Almanac A members-only database of searchable profiles compiled and adapted from the Almanac of American Politics

Sen. John Thune (R)

South Dakota

Leadership: Senate Republican Conference Chairman

N/A

thune.senate.gov

Biography

Elected: 2004, term expires 2016, 2nd term.

Born: January 7, 1961, Pierre, SD

Home: Sioux Falls, SD

Education: Biola U., B.A. 1983, U. of SD, M.B.A. 1984

Professional Career: Legis. asst., U.S. Sen.
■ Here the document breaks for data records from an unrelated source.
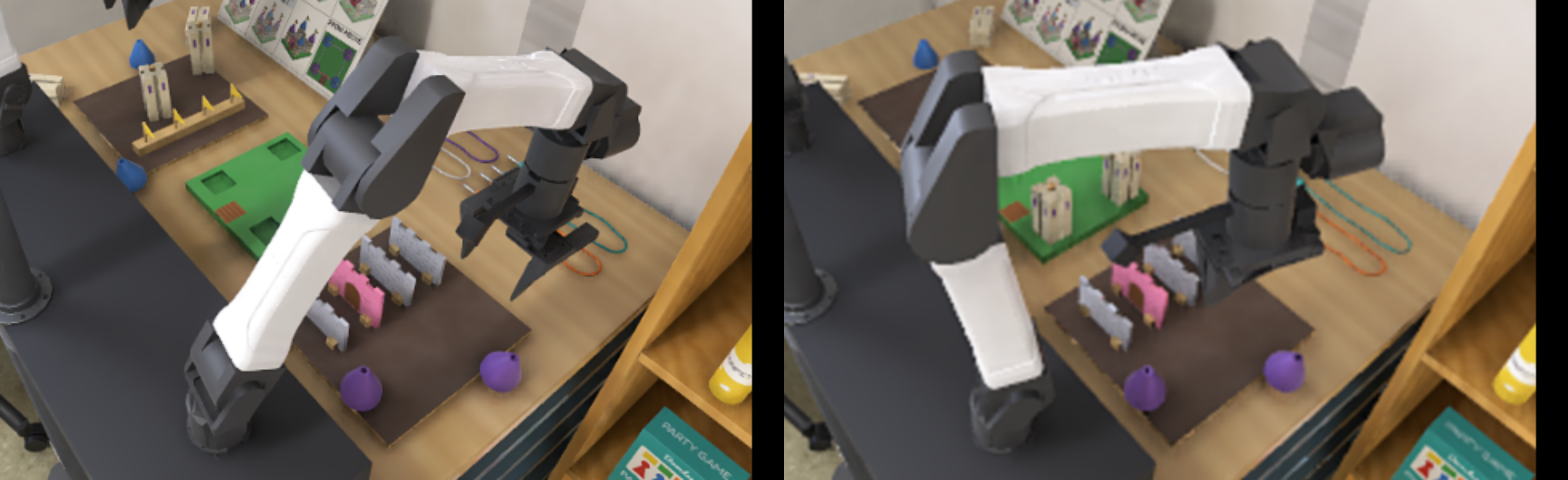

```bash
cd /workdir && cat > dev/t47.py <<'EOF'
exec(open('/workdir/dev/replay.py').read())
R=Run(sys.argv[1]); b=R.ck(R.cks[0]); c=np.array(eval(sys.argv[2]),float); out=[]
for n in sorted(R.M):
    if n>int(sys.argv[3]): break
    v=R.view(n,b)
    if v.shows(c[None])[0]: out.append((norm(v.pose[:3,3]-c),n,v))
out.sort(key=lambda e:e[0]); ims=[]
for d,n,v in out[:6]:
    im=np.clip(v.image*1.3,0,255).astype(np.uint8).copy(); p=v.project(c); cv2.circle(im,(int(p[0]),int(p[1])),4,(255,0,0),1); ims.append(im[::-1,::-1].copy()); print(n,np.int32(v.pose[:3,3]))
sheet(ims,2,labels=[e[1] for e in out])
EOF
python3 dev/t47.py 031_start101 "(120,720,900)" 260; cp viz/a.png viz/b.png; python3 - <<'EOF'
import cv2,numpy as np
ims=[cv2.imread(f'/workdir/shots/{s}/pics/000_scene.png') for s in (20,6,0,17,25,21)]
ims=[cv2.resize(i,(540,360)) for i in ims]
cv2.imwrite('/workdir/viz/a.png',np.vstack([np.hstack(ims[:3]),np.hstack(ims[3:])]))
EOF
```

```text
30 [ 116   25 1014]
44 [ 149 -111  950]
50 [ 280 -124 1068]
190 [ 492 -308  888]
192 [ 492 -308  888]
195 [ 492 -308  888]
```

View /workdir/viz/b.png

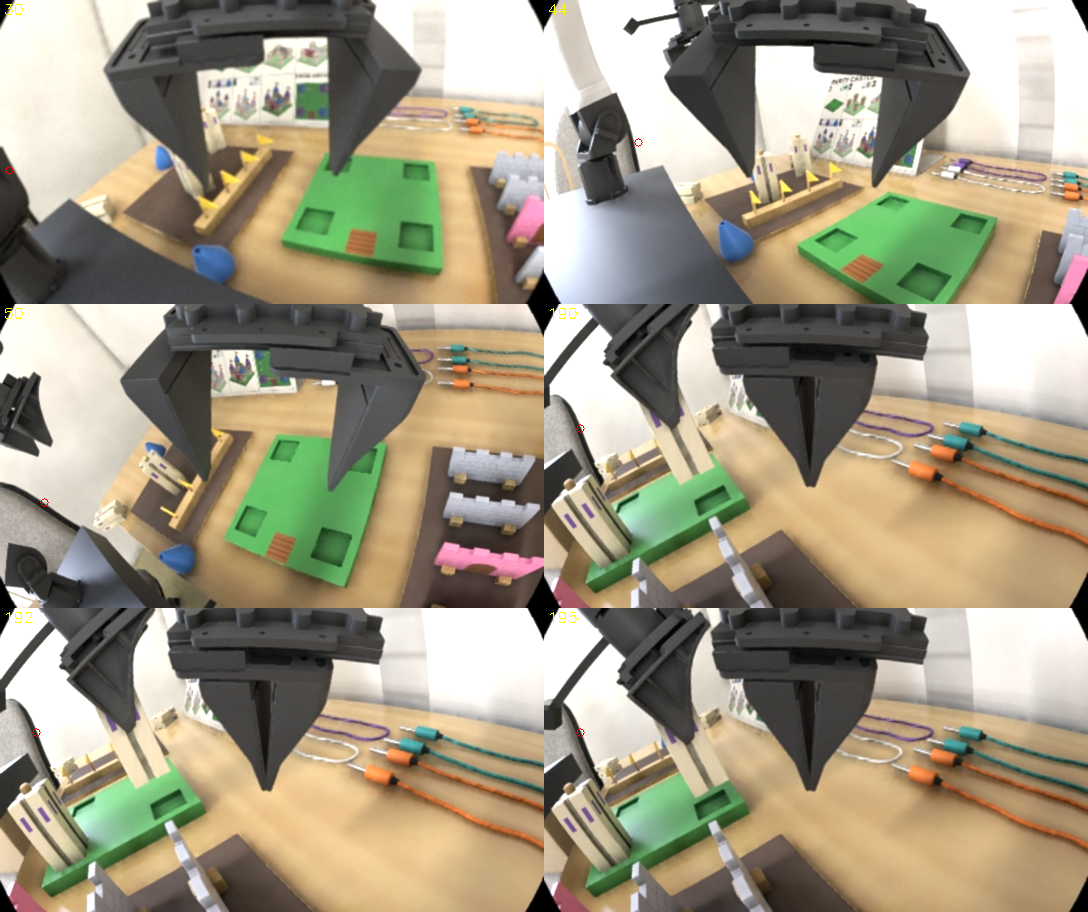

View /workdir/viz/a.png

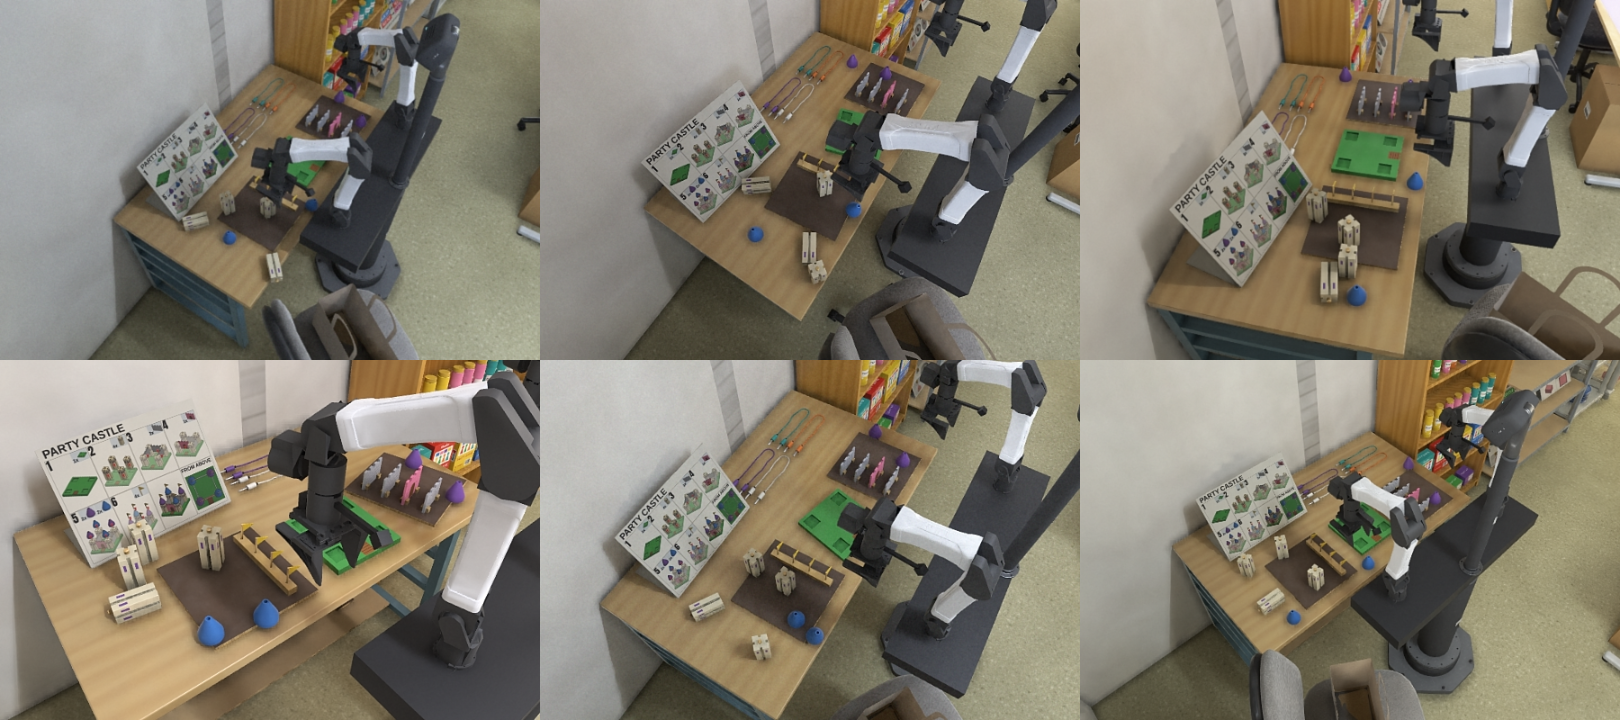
James Abdnor, 1985–87; Special asst., U.S. Small Business Admin., 1987–89; Exec. dir., SD Republican Party, 1989–91; SD railroad dir., 1991–93; Exec. dir., SD Municipal League, 1993–96.

Ethnicity: White/Caucasian

Religion: Evangelical

Family: Married (Kimberley Joe Weems) , 2 children

Republican John Thune, South Dakota’s senior senator, was elected in a close contest in 2004 and reelected without opposition in 2010. His conservative beliefs, good looks, and ease in conveying his party’s message have catapulted him to the chairmanship of the Senate Republican Conference, the No. 3 GOP leadership post, and have fed speculation about his plans for national office.

But in the 114th Congress (2015-16) Thune also took over the chairmanship of the Commerce, Science and Transportation Committee, and appeared to close the door to mounting a bid in 2016. “I am not actively pursuing [the presidency] at the moment; I’ve got my work cut out for me in the Senate,” he told The Hill in December 2014. “I think being in the majority, and if all things work out here, the committee chairmanship, is going to keep me extremely busy.” South Dakota law forbids him to run for both his Senate seat and the White House.

That didn't prevent Stu Whitney, a columnist for the Argus-Leader of Sioux Falls, to urge him to reconsider. "One of your biggest selling points, other than putting forth a solid conservative agenda, is rugged rural charm, as if John F. Kennedy emerged from the mean streets of Murdo," Whitney said in a column written as a personal note to the senator.

Thune grew up in Murdo, on the dusty plains west of the Missouri River, a small town with a cluster of restaurants and motels at the interchange of Interstate 94 and U.S. 83. His father, the son of a Norwegian immigrant and a Navy veteran of World War II, was a teacher and the family was Democratic. He graduated from Biola University in La Mirada, Calif., and from the business school at the University of South Dakota. As a high school freshman, he met Republican Rep. Jim Abdnor, who spotted Thune at a grocery checkout counter and recalled that the young man had missed only one of six free throws in his high school basketball game the previous night. They kept in touch, and years later, when Abdnor was in the Senate, he hired Thune on his Washington staff, where Thune worked from 1985 until Abdnor lost a bid for reelection to Democrat Tom Daschle in 1986.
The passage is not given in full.